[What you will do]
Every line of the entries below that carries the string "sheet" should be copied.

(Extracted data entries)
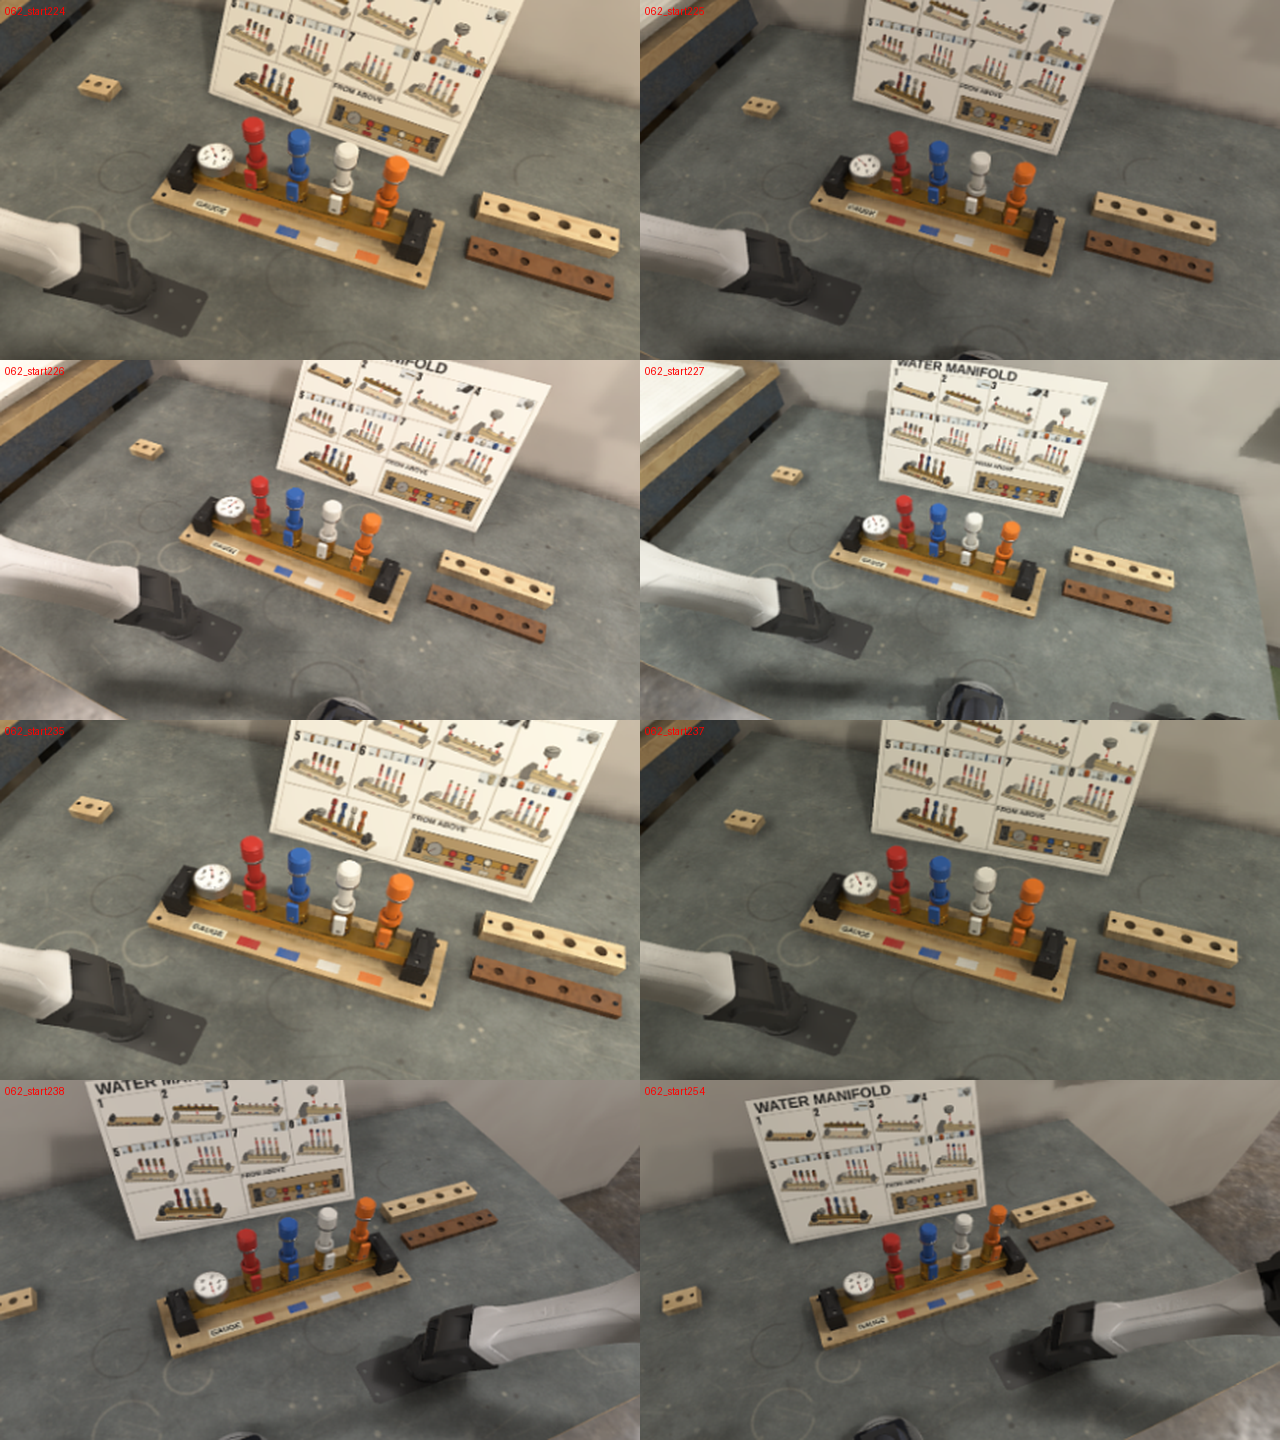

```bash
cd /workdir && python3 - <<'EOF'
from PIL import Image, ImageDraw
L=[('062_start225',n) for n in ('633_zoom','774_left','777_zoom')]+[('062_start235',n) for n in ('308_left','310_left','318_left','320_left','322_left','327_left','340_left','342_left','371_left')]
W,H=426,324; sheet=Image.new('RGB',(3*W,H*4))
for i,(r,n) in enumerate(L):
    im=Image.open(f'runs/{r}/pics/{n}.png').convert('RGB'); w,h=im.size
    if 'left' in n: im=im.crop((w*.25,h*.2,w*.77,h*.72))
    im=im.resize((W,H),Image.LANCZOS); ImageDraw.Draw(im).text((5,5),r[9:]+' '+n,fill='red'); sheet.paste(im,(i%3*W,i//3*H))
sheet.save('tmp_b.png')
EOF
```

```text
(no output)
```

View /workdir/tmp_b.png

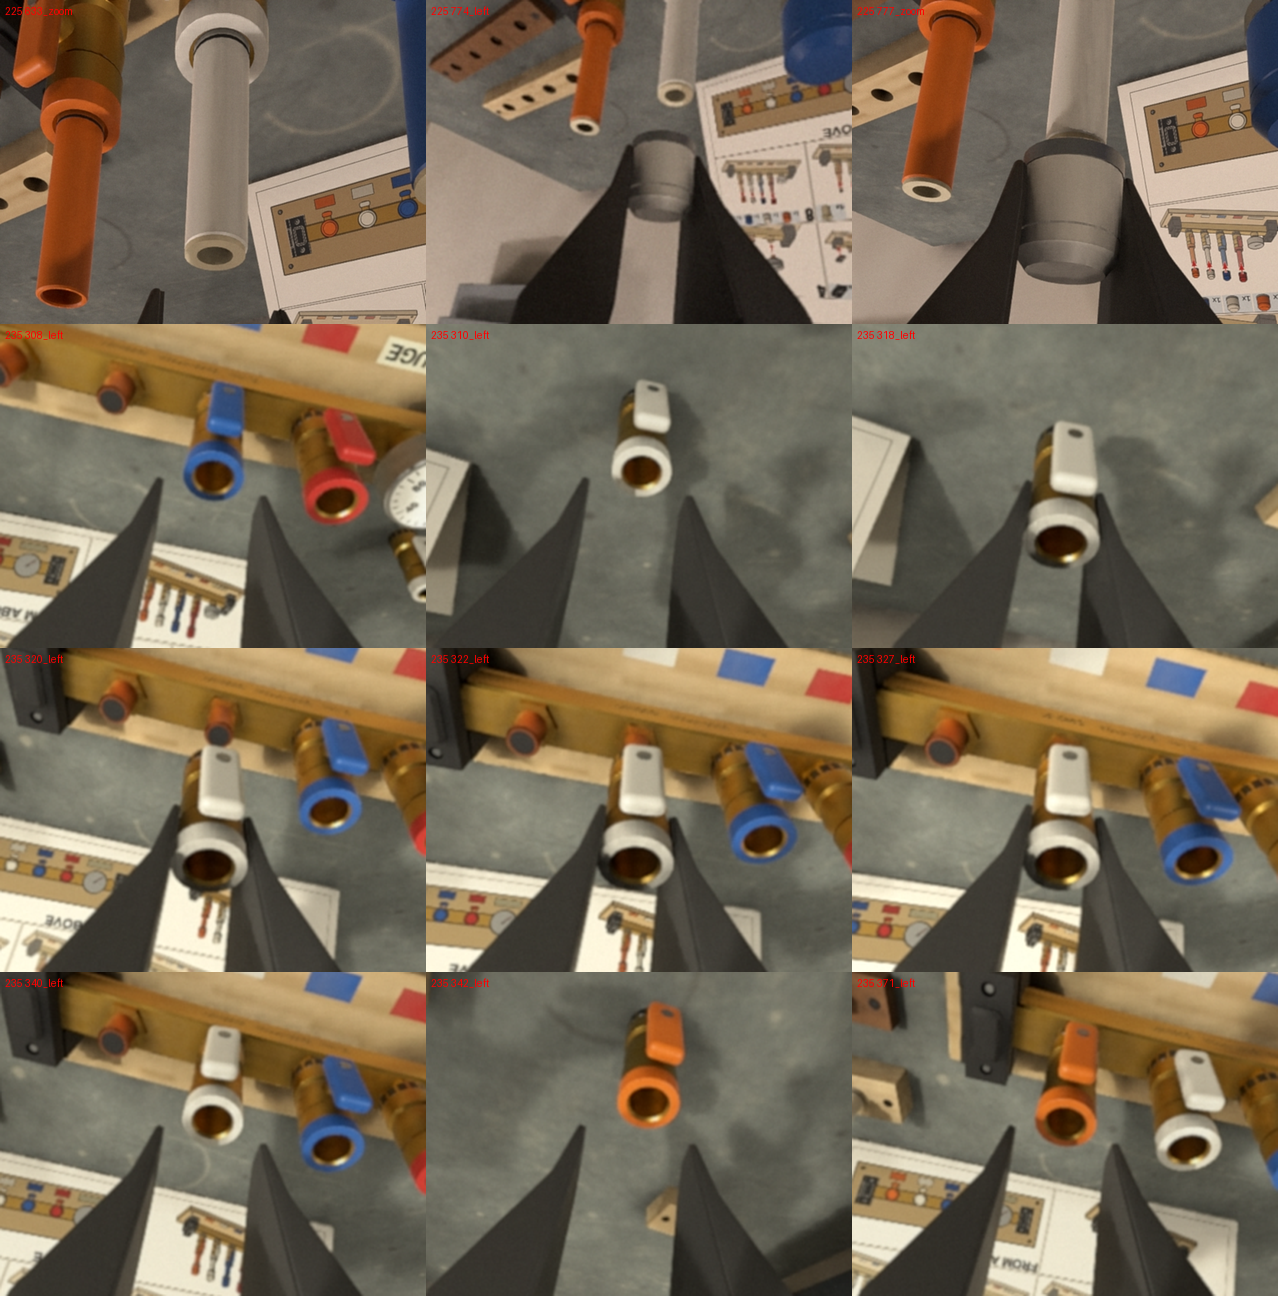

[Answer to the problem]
W,H=426,324; sheet=Image.new('RGB',(3*W,H*4))
    im=im.resize((W,H),Image.LANCZOS); ImageDraw.Draw(im).text((5,5),r[9:]+' '+n,fill='red'); sheet.paste(im,(i%3*W,i//3*H))
sheet.save('tmp_b.png')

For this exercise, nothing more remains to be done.